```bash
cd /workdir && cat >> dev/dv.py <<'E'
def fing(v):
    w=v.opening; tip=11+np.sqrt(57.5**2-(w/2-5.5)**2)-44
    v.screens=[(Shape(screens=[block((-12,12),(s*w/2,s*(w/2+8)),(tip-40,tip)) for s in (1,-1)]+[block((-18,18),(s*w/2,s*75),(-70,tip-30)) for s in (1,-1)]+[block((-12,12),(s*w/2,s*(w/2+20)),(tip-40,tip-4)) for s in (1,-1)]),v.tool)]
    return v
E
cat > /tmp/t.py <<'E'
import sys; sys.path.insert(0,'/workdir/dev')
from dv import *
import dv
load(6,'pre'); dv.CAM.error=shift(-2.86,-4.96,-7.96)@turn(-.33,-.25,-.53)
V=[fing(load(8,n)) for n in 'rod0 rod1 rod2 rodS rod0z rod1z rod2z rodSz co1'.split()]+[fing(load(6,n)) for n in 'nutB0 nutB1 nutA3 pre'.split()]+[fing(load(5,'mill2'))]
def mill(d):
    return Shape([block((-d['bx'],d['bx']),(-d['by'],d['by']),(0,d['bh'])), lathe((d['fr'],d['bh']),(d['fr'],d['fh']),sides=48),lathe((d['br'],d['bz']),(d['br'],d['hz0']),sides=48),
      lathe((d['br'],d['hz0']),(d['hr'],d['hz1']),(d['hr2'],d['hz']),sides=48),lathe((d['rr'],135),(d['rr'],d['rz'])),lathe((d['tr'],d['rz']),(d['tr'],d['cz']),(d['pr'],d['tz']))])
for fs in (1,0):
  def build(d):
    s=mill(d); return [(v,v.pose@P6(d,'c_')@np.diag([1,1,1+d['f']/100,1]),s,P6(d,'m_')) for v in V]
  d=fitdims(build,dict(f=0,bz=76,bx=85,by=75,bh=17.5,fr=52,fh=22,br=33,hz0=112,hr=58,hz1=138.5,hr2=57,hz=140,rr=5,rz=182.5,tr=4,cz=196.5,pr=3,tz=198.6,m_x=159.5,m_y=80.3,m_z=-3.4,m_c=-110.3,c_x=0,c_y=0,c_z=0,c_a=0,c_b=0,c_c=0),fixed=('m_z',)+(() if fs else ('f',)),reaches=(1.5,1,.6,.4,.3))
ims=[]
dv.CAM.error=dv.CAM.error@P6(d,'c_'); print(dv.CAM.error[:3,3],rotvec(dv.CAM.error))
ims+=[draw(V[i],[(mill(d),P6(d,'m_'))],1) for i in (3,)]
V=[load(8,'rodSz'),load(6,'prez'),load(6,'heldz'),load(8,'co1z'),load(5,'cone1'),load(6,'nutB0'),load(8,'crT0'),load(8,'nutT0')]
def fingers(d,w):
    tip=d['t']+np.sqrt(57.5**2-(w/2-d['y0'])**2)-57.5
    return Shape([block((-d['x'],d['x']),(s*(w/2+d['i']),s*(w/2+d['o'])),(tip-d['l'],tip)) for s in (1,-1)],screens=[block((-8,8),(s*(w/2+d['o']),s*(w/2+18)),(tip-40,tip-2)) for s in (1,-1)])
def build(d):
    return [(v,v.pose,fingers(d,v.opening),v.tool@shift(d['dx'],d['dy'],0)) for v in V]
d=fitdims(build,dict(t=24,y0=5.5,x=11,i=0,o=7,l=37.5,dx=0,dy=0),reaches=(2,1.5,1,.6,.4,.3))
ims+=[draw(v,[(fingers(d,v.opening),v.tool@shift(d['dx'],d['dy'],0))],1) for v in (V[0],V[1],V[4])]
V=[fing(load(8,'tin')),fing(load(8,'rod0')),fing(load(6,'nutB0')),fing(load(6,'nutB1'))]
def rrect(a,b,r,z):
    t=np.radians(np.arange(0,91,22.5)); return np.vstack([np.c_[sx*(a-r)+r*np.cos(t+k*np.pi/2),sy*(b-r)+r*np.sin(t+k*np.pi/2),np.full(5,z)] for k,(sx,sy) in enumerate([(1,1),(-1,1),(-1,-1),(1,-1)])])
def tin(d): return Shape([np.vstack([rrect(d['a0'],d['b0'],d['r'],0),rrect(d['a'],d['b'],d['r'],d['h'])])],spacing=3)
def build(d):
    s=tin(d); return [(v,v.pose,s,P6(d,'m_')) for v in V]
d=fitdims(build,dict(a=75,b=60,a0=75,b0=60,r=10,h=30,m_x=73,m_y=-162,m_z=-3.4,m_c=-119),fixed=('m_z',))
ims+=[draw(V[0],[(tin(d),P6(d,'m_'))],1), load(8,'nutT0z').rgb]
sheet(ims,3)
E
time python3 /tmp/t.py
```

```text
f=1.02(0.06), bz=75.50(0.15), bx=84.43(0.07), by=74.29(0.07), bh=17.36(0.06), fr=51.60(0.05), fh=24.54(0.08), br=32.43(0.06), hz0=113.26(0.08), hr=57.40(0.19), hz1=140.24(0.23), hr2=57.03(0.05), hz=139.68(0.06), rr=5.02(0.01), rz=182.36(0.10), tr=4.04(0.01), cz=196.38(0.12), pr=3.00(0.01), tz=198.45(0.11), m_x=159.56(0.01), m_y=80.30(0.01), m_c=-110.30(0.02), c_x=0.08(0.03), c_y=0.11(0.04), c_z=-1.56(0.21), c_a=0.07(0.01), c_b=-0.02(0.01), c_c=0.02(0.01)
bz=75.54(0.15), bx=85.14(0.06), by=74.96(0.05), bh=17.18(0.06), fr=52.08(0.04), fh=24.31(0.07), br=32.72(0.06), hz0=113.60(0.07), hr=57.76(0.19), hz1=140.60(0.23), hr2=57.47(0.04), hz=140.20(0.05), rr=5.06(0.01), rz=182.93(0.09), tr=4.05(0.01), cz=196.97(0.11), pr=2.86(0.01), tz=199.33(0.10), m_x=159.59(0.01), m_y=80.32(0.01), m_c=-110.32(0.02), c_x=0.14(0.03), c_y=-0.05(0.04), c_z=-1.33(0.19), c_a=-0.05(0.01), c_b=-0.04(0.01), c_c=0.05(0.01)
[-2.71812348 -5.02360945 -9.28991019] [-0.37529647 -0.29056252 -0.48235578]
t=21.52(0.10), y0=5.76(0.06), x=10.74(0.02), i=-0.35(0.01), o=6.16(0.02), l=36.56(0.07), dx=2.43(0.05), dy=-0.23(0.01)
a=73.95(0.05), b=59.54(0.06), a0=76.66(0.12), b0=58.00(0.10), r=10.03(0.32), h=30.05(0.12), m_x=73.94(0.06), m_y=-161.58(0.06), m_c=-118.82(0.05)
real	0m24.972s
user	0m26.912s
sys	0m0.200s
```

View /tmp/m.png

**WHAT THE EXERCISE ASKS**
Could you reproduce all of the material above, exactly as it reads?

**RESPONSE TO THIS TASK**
```bash
cd /workdir && cat >> dev/dv.py <<'E'
def fing(v):
    w=v.opening; tip=11+np.sqrt(57.5**2-(w/2-5.5)**2)-44
    v.screens=[(Shape(screens=[block((-12,12),(s*w/2,s*(w/2+8)),(tip-40,tip)) for s in (1,-1)]+[block((-18,18),(s*w/2,s*75),(-70,tip-30)) for s in (1,-1)]+[block((-12,12),(s*w/2,s*(w/2+20)),(tip-40,tip-4)) for s in (1,-1)]),v.tool)]
    return v
E
cat > /tmp/t.py <<'E'
import sys; sys.path.insert(0,'/workdir/dev')
from dv import *
import dv
load(6,'pre'); dv.CAM.error=shift(-2.86,-4.96,-7.96)@turn(-.33,-.25,-.53)
V=[fing(load(8,n)) for n in 'rod0 rod1 rod2 rodS rod0z rod1z rod2z rodSz co1'.split()]+[fing(load(6,n)) for n in 'nutB0 nutB1 nutA3 pre'.split()]+[fing(load(5,'mill2'))]
def mill(d):
    return Shape([block((-d['bx'],d['bx']),(-d['by'],d['by']),(0,d['bh'])), lathe((d['fr'],d['bh']),(d['fr'],d['fh']),sides=48),lathe((d['br'],d['bz']),(d['br'],d['hz0']),sides=48),
      lathe((d['br'],d['hz0']),(d['hr'],d['hz1']),(d['hr2'],d['hz']),sides=48),lathe((d['rr'],135),(d['rr'],d['rz'])),lathe((d['tr'],d['rz']),(d['tr'],d['cz']),(d['pr'],d['tz']))])
for fs in (1,0):
  def build(d):
    s=mill(d); return [(v,v.pose@P6(d,'c_')@np.diag([1,1,1+d['f']/100,1]),s,P6(d,'m_')) for v in V]
  d=fitdims(build,dict(f=0,bz=76,bx=85,by=75,bh=17.5,fr=52,fh=22,br=33,hz0=112,hr=58,hz1=138.5,hr2=57,hz=140,rr=5,rz=182.5,tr=4,cz=196.5,pr=3,tz=198.6,m_x=159.5,m_y=80.3,m_z=-3.4,m_c=-110.3,c_x=0,c_y=0,c_z=0,c_a=0,c_b=0,c_c=0),fixed=('m_z',)+(() if fs else ('f',)),reaches=(1.5,1,.6,.4,.3))
ims=[]
dv.CAM.error=dv.CAM.error@P6(d,'c_'); print(dv.CAM.error[:3,3],rotvec(dv.CAM.error))
ims+=[draw(V[i],[(mill(d),P6(d,'m_'))],1) for i in (3,)]
V=[load(8,'rodSz'),load(6,'prez'),load(6,'heldz'),load(8,'co1z'),load(5,'cone1'),load(6,'nutB0'),load(8,'crT0'),load(8,'nutT0')]
def fingers(d,w):
    tip=d['t']+np.sqrt(57.5**2-(w/2-d['y0'])**2)-57.5
    return Shape([block((-d['x'],d['x']),(s*(w/2+d['i']),s*(w/2+d['o'])),(tip-d['l'],tip)) for s in (1,-1)],screens=[block((-8,8),(s*(w/2+d['o']),s*(w/2+18)),(tip-40,tip-2)) for s in (1,-1)])
def build(d):
    return [(v,v.pose,fingers(d,v.opening),v.tool@shift(d['dx'],d['dy'],0)) for v in V]
d=fitdims(build,dict(t=24,y0=5.5,x=11,i=0,o=7,l=37.5,dx=0,dy=0),reaches=(2,1.5,1,.6,.4,.3))
ims+=[draw(v,[(fingers(d,v.opening),v.tool@shift(d['dx'],d['dy'],0))],1) for v in (V[0],V[1],V[4])]
V=[fing(load(8,'tin')),fing(load(8,'rod0')),fing(load(6,'nutB0')),fing(load(6,'nutB1'))]
def rrect(a,b,r,z):
    t=np.radians(np.arange(0,91,22.5)); return np.vstack([np.c_[sx*(a-r)+r*np.cos(t+k*np.pi/2),sy*(b-r)+r*np.sin(t+k*np.pi/2),np.full(5,z)] for k,(sx,sy) in enumerate([(1,1),(-1,1),(-1,-1),(1,-1)])])
def tin(d): return Shape([np.vstack([rrect(d['a0'],d['b0'],d['r'],0),rrect(d['a'],d['b'],d['r'],d['h'])])],spacing=3)
def build(d):
    s=tin(d); return [(v,v.pose,s,P6(d,'m_')) for v in V]
d=fitdims(build,dict(a=75,b=60,a0=75,b0=60,r=10,h=30,m_x=73,m_y=-162,m_z=-3.4,m_c=-119),fixed=('m_z',))
ims+=[draw(V[0],[(tin(d),P6(d,'m_'))],1), load(8,'nutT0z').rgb]
sheet(ims,3)
E
time python3 /tmp/t.py
```

```text
f=1.02(0.06), bz=75.50(0.15), bx=84.43(0.07), by=74.29(0.07), bh=17.36(0.06), fr=51.60(0.05), fh=24.54(0.08), br=32.43(0.06), hz0=113.26(0.08), hr=57.40(0.19), hz1=140.24(0.23), hr2=57.03(0.05), hz=139.68(0.06), rr=5.02(0.01), rz=182.36(0.10), tr=4.04(0.01), cz=196.38(0.12), pr=3.00(0.01), tz=198.45(0.11), m_x=159.56(0.01), m_y=80.30(0.01), m_c=-110.30(0.02), c_x=0.08(0.03), c_y=0.11(0.04), c_z=-1.56(0.21), c_a=0.07(0.01), c_b=-0.02(0.01), c_c=0.02(0.01)
bz=75.54(0.15), bx=85.14(0.06), by=74.96(0.05), bh=17.18(0.06), fr=52.08(0.04), fh=24.31(0.07), br=32.72(0.06), hz0=113.60(0.07), hr=57.76(0.19), hz1=140.60(0.23), hr2=57.47(0.04), hz=140.20(0.05), rr=5.06(0.01), rz=182.93(0.09), tr=4.05(0.01), cz=196.97(0.11), pr=2.86(0.01), tz=199.33(0.10), m_x=159.59(0.01), m_y=80.32(0.01), m_c=-110.32(0.02), c_x=0.14(0.03), c_y=-0.05(0.04), c_z=-1.33(0.19), c_a=-0.05(0.01), c_b=-0.04(0.01), c_c=0.05(0.01)
[-2.71812348 -5.02360945 -9.28991019] [-0.37529647 -0.29056252 -0.48235578]
t=21.52(0.10), y0=5.76(0.06), x=10.74(0.02), i=-0.35(0.01), o=6.16(0.02), l=36.56(0.07), dx=2.43(0.05), dy=-0.23(0.01)
a=73.95(0.05), b=59.54(0.06), a0=76.66(0.12), b0=58.00(0.10), r=10.03(0.32), h=30.05(0.12), m_x=73.94(0.06), m_y=-161.58(0.06), m_c=-118.82(0.05)
real	0m24.972s
user	0m26.912s
sys	0m0.200s
```

View /tmp/m.png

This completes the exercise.